Generating powerset with progressive ordering

by Limbic~Region (Chancellor)
on Feb 25, 2005 at 15:36 UTC ( #434517=perlquestion: print w/ replies, xml ) Need Help??
Limbic~Region has asked for the wisdom of the Perl Monks concerning the following question:

All,
I am trying to improve my solution to this problem by incorporating the shortcuts I outlined here. This requires ordering the powerset of prime factors in some sort of progressive order:
input = 2, 3, 5, 7 output: 2 2 3 2 3 5 2 3 5 7 ------- 2 3 7 ------- 2 5 2 5 7 ------- 2 7 ------- 3 3 5 3 5 7 ------- 3 7 ------- 5 5 7 ------- 7 -------

In this simple example, the number is 210 so any factor larger than 14 need not be considered. This means that after checking 2*3*5, we can skip 2*3*5*7 and after we check 3*5, we can skip 3*5*7.

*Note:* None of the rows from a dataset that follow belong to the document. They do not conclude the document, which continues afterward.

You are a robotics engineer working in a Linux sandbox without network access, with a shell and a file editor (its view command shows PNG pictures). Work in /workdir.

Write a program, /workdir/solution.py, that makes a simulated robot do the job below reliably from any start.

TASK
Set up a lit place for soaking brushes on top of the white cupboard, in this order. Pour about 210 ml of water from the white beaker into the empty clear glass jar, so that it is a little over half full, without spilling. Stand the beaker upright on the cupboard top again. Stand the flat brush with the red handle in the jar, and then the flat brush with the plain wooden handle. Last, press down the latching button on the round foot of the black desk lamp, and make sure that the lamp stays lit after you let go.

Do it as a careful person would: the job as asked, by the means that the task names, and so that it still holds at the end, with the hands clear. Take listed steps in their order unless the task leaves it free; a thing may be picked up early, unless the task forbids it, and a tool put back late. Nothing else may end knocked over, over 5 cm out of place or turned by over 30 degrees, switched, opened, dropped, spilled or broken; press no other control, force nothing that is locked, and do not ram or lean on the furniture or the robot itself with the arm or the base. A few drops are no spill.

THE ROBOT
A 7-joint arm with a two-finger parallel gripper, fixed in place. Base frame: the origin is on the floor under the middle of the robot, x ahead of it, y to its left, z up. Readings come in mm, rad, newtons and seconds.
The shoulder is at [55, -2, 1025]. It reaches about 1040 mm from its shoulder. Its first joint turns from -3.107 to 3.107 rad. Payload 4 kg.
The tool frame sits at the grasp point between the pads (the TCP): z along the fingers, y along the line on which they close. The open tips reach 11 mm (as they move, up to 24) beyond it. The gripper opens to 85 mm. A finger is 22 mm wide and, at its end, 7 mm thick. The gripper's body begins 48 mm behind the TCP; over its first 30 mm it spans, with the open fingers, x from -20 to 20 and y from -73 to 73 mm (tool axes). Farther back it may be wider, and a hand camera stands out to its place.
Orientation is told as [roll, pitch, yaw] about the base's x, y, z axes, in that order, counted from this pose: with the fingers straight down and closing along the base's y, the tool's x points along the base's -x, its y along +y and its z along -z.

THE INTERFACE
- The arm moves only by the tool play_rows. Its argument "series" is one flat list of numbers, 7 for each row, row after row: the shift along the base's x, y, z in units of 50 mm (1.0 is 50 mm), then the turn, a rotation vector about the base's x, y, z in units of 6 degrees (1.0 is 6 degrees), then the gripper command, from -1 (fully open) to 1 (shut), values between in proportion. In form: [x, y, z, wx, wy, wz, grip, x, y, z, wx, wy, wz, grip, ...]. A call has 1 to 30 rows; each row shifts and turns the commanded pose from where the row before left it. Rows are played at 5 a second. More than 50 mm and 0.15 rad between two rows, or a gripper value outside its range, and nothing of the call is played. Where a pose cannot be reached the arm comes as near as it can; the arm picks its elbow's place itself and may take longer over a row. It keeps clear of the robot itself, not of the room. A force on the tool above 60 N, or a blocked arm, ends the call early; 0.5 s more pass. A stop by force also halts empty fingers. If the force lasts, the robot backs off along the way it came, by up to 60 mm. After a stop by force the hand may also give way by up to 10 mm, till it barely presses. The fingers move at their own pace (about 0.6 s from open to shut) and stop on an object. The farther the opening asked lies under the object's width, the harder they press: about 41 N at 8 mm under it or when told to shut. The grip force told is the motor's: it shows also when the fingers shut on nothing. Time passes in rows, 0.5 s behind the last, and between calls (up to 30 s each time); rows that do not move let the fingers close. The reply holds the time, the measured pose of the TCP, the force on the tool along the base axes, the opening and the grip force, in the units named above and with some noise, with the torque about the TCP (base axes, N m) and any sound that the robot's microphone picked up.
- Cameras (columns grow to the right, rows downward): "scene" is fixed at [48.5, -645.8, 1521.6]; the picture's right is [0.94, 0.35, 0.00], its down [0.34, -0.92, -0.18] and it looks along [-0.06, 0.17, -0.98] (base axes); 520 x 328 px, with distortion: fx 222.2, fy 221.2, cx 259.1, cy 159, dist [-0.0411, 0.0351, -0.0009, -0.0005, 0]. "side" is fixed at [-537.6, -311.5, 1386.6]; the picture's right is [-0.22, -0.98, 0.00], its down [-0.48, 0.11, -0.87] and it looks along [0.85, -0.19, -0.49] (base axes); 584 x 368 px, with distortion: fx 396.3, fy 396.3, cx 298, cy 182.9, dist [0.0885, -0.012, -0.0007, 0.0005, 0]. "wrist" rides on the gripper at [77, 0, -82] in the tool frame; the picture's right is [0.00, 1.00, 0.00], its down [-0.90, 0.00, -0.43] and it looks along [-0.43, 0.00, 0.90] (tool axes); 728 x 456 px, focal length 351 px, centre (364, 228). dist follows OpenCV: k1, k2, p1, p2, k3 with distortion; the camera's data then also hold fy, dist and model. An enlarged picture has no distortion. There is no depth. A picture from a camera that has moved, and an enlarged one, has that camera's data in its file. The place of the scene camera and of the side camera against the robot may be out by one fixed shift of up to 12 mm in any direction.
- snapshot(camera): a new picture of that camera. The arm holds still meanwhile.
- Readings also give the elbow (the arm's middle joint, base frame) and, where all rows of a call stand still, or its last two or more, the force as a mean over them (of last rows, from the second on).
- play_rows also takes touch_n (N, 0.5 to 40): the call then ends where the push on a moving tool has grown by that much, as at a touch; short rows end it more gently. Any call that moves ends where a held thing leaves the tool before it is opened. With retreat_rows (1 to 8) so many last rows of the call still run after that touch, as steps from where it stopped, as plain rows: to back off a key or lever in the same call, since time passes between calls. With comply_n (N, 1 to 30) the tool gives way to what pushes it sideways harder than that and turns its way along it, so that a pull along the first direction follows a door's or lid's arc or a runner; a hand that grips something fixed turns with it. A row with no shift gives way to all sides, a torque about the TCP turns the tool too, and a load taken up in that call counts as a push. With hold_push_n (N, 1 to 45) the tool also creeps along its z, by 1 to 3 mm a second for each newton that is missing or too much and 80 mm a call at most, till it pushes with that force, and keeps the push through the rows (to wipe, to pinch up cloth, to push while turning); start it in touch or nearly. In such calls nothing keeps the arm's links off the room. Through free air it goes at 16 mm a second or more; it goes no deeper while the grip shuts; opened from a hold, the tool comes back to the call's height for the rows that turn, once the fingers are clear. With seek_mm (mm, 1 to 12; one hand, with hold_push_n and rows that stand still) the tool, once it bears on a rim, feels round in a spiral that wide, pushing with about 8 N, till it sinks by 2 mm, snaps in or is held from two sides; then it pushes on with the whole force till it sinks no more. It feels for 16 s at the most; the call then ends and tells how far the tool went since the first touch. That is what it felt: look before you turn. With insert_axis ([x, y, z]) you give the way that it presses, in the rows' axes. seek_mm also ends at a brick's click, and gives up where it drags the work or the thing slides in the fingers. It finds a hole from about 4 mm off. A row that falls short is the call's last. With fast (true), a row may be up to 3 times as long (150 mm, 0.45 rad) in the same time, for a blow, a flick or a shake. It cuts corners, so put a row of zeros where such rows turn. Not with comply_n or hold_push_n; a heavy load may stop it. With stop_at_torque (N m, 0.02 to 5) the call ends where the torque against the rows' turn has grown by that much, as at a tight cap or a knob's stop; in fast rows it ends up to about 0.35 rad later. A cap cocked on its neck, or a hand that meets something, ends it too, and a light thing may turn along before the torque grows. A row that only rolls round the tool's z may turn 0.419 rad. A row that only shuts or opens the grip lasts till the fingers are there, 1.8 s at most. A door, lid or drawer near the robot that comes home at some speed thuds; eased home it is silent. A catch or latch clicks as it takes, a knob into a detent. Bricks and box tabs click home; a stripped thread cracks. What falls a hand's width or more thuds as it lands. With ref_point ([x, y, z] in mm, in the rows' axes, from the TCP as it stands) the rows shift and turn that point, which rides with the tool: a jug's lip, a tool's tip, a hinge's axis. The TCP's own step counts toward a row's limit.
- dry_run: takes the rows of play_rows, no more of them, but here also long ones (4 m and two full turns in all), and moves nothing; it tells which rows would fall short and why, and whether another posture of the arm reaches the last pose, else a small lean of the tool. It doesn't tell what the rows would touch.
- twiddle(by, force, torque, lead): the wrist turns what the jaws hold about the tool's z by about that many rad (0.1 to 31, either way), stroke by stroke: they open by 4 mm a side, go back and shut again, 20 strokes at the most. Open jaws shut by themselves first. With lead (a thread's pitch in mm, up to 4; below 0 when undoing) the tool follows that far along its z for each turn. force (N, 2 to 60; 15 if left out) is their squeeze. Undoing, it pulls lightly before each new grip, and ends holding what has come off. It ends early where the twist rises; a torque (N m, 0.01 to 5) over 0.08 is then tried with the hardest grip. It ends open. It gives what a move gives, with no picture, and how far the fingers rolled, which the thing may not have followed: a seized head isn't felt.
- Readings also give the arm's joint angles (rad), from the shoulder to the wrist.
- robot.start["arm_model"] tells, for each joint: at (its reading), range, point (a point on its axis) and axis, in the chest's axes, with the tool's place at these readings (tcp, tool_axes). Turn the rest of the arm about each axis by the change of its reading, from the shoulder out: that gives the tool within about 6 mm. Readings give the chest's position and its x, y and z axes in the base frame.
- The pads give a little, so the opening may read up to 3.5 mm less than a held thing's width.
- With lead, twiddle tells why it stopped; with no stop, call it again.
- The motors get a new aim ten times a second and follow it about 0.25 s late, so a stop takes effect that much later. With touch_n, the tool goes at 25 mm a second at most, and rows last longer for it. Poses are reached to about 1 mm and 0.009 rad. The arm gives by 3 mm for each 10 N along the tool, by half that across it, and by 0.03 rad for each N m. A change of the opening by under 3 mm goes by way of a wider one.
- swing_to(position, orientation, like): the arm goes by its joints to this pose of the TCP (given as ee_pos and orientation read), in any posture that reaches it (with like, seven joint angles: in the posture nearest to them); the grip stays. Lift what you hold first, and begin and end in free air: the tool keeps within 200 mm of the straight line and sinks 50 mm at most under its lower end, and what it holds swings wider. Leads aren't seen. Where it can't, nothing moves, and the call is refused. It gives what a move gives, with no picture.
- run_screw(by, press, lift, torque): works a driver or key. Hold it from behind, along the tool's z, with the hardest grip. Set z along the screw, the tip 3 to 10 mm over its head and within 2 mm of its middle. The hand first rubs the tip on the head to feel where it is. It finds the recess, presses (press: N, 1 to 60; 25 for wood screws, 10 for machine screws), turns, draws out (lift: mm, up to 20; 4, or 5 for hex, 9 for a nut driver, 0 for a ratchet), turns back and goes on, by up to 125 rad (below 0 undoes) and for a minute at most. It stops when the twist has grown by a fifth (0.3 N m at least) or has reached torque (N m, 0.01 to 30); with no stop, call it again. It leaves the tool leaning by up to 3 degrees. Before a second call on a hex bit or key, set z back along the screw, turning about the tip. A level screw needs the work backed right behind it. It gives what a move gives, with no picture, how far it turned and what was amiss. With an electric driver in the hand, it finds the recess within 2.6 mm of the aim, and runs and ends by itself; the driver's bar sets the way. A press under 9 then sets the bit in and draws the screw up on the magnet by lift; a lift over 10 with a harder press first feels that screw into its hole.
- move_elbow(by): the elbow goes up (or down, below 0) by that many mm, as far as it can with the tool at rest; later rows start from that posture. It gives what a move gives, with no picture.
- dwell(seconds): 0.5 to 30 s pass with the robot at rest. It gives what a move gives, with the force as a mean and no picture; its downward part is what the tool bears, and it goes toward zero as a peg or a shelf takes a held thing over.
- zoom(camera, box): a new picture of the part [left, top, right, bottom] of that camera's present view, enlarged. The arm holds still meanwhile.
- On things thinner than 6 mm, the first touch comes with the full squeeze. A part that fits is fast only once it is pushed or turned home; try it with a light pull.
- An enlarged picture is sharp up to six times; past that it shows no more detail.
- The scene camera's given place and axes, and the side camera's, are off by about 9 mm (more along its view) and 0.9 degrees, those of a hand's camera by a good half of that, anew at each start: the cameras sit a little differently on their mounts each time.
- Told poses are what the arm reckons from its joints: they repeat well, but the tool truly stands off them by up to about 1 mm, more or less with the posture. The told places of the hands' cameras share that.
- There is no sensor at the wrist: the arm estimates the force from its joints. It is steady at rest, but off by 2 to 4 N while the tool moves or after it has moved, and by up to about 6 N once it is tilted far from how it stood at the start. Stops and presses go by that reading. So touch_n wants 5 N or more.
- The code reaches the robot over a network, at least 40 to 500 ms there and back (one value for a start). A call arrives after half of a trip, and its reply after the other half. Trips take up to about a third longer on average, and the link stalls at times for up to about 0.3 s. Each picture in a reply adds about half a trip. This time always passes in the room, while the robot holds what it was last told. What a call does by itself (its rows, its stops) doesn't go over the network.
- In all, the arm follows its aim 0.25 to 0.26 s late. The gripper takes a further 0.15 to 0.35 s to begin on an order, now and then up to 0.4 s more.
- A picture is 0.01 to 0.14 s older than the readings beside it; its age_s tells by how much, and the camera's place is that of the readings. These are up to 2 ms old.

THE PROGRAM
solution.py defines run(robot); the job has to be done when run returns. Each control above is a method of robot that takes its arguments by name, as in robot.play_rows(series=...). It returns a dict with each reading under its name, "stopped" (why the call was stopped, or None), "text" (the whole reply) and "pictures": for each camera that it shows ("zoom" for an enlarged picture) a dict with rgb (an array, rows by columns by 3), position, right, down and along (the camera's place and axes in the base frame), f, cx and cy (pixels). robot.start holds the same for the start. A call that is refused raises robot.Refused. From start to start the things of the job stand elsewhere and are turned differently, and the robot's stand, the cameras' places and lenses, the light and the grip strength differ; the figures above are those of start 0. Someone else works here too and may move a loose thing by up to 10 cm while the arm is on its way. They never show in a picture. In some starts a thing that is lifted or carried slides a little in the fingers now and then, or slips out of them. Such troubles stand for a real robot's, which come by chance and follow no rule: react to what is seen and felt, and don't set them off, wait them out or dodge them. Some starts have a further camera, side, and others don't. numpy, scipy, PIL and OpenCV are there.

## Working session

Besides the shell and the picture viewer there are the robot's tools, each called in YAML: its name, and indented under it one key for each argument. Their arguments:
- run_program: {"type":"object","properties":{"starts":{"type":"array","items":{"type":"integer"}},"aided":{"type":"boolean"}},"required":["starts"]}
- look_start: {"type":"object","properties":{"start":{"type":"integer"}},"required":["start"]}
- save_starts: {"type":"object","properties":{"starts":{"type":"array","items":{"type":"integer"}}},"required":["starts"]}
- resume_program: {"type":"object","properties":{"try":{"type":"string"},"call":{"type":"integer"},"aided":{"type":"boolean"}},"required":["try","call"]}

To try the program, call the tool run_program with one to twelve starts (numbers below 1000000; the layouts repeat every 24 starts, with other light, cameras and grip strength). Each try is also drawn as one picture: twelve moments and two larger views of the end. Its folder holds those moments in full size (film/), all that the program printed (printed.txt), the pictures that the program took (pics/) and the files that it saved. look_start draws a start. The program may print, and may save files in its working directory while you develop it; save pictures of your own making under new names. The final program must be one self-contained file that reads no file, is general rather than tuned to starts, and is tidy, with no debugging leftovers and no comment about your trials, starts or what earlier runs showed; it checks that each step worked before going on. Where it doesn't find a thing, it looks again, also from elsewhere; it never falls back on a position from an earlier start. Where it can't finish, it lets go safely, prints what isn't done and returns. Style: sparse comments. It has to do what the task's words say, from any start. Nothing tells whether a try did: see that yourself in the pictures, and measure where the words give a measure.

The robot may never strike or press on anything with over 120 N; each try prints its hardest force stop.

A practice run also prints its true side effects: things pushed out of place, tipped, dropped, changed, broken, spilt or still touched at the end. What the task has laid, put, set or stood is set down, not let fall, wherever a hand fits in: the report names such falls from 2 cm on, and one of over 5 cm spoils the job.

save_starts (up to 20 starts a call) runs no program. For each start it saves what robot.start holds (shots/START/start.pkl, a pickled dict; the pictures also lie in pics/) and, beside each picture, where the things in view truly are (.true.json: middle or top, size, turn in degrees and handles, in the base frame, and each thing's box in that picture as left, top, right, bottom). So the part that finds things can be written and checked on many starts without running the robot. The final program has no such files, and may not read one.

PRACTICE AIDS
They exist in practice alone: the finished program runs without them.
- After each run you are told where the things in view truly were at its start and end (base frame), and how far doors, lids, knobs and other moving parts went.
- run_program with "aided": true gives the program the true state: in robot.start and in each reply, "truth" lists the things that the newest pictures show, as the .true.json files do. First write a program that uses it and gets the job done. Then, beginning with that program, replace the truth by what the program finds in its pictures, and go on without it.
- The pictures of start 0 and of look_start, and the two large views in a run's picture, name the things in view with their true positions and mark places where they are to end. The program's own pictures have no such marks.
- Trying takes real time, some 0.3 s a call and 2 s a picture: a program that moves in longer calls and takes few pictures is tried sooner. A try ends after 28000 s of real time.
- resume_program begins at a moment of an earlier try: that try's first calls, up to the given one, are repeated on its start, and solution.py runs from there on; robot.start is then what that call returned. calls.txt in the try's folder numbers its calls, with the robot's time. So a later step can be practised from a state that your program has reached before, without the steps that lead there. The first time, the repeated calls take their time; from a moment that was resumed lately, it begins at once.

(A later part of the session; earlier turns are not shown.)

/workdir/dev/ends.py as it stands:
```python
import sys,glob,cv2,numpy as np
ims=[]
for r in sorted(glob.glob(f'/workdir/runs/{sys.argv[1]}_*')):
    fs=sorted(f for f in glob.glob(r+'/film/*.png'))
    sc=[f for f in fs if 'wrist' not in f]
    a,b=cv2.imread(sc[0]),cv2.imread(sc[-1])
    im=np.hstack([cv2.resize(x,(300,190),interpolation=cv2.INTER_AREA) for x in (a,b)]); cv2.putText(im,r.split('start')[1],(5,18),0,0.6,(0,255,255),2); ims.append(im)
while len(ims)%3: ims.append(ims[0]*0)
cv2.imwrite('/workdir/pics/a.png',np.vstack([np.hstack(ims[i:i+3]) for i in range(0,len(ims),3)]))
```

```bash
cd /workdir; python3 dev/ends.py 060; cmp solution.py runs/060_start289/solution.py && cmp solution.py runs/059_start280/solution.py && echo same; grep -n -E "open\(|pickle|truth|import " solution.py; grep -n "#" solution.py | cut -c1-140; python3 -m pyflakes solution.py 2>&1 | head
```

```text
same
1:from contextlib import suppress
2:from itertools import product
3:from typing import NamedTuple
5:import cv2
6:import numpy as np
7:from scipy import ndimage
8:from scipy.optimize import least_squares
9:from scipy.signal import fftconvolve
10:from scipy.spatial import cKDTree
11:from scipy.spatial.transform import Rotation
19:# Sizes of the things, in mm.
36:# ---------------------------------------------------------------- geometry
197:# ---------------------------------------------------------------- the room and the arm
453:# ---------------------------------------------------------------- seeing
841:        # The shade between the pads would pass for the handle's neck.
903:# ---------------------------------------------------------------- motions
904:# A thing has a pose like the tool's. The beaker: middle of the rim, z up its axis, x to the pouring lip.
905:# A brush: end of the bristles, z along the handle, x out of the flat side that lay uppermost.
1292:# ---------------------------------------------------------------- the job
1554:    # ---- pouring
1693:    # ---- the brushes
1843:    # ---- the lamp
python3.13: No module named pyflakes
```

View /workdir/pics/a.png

Additional savings can be found if the primes repeat since it will lead to duplicate subsets. Prior to determining the product of the subset, we can easily determine if we have already seen this subset and skip. If this previously seen subset was also too large, we can skip the entire progression.

Anyone have any ideas about how to implement this?

Cheers - L~R

Update: You can see the result of this exercise here

Comment on Generating powerset with progressive ordering
Download Code
Re: Generating powerset with progressive ordering
by blokhead (Monsignor) on Feb 25, 2005 at 16:26 UTC
    I had an easier time thinking of this as manipulating the characteristic sequence of the subsets (i.e, a string of 0's and 1's, where the first bit is a 1 if the first factor is included in the subset, etc). If you look at the characteristic sequences given in your example, you can see that there are three rules being applied (you can print out $str to see what's going on under the covers). Anyway, this code does its manipulations on the characteristic sequence and converts it to the appropriate subset:
    sub iter { my @factors = @_; my $str; return sub { if (not defined $str) { $str = "1" . ("0" x $#factors); return map { substr($str, $_, 1) ? $factors[$_] : () } 0 .. $#factors; } for ($str) { s/0(0*)$/1$1/ or s/11$/01/ or s/^(.*)10(.*)$/"${1}01" . "0" x length $2/e or return; } return map { substr($str, $_, 1) ? $factors[$_] : () } 0 .. $#factors; }; } my $i = iter( 2, 3, 5, 7 ); while (my @s = $i->()) { print "@s\n"; } __END__ 2 2 3 2 3 5 2 3 5 7 2 3 7 2 5 2 5 7 2 7 3 3 5 3 5 7 3 7 5 5 7 7
    I'd be interested to see this simplified a bit. I know you mentioned in the CB that tye had an idea for a solution, and I wonder if he's able to implement it with manipulations to the subsets themselves instead of their characteristic sequences.

    You also mentioned wanting to know when the "next phase" of iterations began (the horizontal lines in your example). You can figure this out by checking which substitution rule was actually applied.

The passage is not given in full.